Whilst Manchester has some wonderful galleries, its public art doesn't exactly make us a must visit city.
Some time ago, we published a piece about the poor quality of public art in Manchester. Our nine examples of bad art and one good piece caused quite a stir and divided opinion.
So here are some more images of different works of art you can find as you walk in the city centre. This time we're not saying whether they are good, bad or ugly, so it's over to you.
What do you think?
As Home opens its doors to present contemporary art and performance in its theatres, cinemas and gallery space, the five figures comprising Up There herald your arrival
Sitting atop steel frames, they extend into the trees lining the First Street avenue, and were created by the Colin Spofforth Studio of Sculpture and Design
But do they fill you with the deisre to do a back flip of joy or to just flip out?
George Grey Barnard's statue, erected in 1919, celebrates the support Manchester gave to the anti slavery movement during the American Civil War, something which led to the Lancashire Cotton Famine. Lincoln himself wrote a letter to the people of Manchester, thanking him for their support. Later an American couple donated this statue to our city.
Is the statue worthy of the history surrounding it?
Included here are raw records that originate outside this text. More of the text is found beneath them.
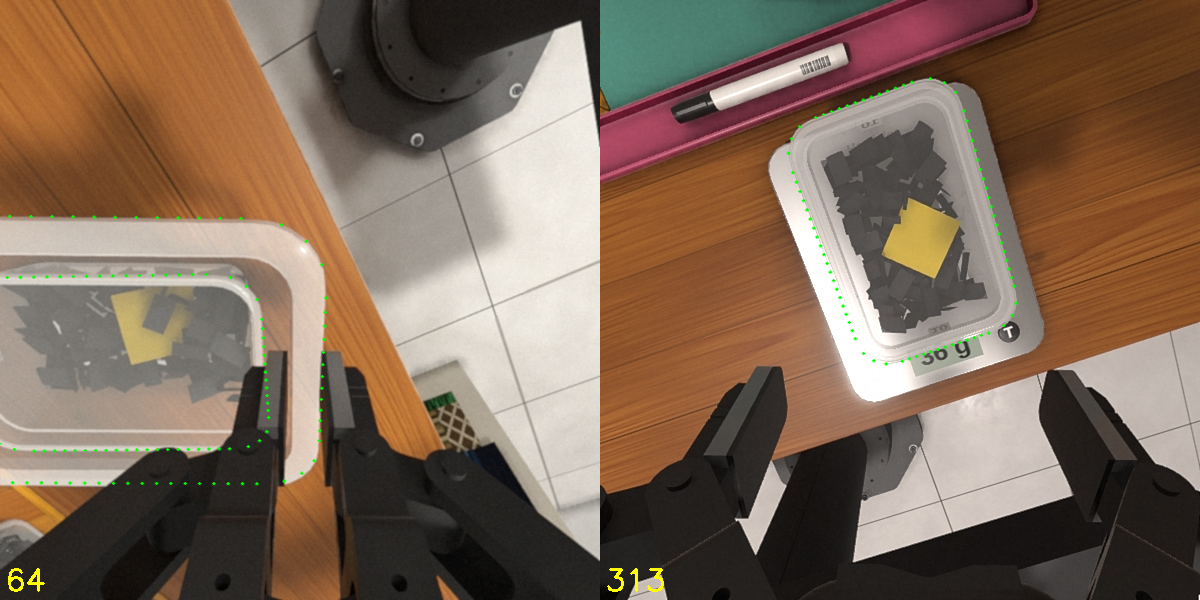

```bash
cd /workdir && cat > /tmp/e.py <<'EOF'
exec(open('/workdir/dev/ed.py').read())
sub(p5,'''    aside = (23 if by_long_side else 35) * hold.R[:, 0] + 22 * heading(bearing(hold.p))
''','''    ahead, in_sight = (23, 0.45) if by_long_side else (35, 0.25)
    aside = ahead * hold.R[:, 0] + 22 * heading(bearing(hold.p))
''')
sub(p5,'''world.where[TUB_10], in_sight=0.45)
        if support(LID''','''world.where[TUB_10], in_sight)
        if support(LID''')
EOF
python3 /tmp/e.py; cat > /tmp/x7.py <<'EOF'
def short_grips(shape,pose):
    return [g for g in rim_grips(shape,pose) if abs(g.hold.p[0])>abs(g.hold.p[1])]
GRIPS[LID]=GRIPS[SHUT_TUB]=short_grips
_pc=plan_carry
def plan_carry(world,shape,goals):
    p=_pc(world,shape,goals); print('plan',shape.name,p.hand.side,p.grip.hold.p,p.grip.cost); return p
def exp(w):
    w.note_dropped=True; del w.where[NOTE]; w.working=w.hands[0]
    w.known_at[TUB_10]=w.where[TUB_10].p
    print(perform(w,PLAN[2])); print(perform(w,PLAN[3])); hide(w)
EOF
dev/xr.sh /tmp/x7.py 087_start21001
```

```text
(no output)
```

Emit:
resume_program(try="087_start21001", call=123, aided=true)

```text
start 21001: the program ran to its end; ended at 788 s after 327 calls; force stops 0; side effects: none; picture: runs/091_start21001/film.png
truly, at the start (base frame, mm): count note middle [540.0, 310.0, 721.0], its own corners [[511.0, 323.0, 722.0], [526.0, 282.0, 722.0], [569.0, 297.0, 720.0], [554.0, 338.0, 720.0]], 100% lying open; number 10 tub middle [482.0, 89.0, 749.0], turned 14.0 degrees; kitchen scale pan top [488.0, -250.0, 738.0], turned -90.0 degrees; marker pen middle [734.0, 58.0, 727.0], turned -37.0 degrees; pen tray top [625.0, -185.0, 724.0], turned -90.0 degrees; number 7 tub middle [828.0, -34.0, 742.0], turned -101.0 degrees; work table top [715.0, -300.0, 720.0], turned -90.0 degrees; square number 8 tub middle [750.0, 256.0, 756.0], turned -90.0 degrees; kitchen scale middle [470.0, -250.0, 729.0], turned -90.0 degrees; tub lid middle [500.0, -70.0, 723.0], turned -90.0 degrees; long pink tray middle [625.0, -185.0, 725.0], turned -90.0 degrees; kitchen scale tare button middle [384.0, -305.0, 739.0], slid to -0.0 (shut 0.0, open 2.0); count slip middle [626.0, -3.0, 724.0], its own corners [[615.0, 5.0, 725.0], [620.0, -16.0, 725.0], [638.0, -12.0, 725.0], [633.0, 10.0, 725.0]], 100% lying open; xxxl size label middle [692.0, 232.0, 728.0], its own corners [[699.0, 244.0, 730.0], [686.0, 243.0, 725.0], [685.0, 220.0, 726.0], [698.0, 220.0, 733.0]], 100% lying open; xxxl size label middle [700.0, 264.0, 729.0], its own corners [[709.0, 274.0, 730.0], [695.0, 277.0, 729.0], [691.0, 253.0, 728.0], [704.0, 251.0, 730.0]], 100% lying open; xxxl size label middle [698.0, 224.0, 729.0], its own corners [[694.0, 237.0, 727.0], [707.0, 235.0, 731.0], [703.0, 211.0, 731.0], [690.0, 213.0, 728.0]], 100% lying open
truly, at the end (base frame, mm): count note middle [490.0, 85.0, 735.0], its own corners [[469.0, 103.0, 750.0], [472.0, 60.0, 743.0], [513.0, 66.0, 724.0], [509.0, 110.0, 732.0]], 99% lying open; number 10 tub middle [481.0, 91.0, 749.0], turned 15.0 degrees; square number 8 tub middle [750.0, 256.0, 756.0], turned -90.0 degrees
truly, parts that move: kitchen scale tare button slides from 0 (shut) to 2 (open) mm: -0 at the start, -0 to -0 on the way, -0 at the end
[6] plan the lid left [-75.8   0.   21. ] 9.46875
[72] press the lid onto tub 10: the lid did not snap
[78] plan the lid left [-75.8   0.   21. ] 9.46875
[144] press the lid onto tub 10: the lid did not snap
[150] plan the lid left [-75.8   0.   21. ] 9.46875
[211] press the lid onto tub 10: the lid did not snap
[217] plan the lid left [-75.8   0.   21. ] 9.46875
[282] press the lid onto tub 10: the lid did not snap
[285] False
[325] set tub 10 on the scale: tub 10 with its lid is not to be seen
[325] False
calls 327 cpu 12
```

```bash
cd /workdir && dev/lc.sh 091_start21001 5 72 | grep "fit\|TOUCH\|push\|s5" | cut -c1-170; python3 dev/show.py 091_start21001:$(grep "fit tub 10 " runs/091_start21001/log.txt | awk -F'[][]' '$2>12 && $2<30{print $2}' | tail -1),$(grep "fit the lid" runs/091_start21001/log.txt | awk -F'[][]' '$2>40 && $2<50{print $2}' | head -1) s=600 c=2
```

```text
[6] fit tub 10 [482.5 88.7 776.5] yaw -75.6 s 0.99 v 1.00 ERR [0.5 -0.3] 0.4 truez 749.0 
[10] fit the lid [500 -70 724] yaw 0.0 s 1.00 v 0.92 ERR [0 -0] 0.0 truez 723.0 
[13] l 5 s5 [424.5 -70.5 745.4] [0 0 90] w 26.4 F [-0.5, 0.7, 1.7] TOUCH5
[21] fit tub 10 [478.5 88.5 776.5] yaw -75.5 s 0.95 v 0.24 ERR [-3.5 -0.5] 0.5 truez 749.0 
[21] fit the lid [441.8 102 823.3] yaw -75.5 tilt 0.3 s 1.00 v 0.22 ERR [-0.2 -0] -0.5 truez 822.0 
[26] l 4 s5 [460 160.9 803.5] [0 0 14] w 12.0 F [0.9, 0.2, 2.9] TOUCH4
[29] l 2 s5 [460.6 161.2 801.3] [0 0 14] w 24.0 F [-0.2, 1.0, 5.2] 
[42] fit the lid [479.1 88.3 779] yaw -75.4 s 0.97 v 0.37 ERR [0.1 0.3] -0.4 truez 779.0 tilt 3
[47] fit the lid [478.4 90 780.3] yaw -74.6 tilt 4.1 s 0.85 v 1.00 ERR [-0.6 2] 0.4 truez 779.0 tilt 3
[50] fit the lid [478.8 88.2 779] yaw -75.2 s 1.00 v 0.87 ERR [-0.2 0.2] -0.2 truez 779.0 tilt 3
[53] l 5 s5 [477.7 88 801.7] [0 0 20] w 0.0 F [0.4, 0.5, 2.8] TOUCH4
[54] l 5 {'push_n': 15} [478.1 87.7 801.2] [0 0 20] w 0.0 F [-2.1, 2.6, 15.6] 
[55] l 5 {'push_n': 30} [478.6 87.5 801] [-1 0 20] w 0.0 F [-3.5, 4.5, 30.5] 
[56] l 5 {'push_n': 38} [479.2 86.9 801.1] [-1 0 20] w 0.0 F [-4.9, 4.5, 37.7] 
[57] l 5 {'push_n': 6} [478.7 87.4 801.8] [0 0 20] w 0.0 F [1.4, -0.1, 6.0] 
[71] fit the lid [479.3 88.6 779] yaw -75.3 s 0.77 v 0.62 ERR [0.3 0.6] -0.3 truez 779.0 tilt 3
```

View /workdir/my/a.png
Seven mosaic pieces adorn the Tib Street side of Afflecks Palace. Created by Mark Kennedy, they show a variety of famous Mancunians, from The Stone Roses to Hilda Ogden.
Do the pieces come together as works of art successfully or do they shatter you impression of public art?
David Kemp's 1999 concoction next to Afflecks Palace resembles a saxaphone or a snake, depending on where you look at it from.
Certainly it fits with the feel of that part of the Northern Quarter, but does it give you the big horn or the blow off?
George Wylie's 1999 piece celebrates the cleaning up of the once downtrodden area. He also created the cycle outside Deansagte Station.
As art, does it create a grand sweep or should it be brushed under the carpet?
Created in 2005 by artists Wolfgang and Heron, this bronze tree has the names of civilian victims from the Second World War inscribed on its trunk and leaves
It's worthy, but as art, does this tree bare fruit for you or is it a barren spruce?
Here's a shock. This rather unflattering blob of a statue by Edward Onslow Ford remains our only one to commemorate a woman in the entire city. Unbelievable.
Anyway, even without the obligatory cone on her head and constant bird poo, Queen Victoria from 1901 either reigns supreme over the new 'gardens' at Piccadilly, or rains on your parade... Which is it?
Another piece from the Colin Spofforth Studio, this is from 2009 and presents four human forms carved from Cumbrian sandstone.
But does it fill you with awe and transfix you to the spot or make you want a lie down and die?
Created by Axel Wolkenhauer in 1989, this piece was a competition winner, outshining other entries all of which had to reflect science and technology in some way
So, do the thick, bright red arches of steel rope make you want to skip for joy on the surrounding grass or hang yourself from the nearest tree?
These three ceramic high-voltage insulators are arranged as a group at different heights to represent a family of two adults and a child
But does this 1987 piece by Christopher Rose Innes and Tony Pass spark fire in your imagination or leave you out in the cold?
For a centre of science and technology, Umist has its fair share of public art and Combustion from 1994 is one of the smaller pieces dotted around the campus
Does Marshall Hall's bright orange sculpture make you think that the future of public art is bright, or make you want to self combust with rage?
The French artist know only as Space Invader creates mosaic art in cities across Europe, and Manchester has several examples
They're often placed in subtle areas and can be missed unless you know where to look
But are these alien visitors a welcome close encounter or vile things from another world?
Modernism came to Manchester in a big way with this wall, created by Japanese professional boxer turned award-winning architect Tadao Ando.
It's the most controversial piece of public art in the city.
What do you think? Berlin or Great Wall?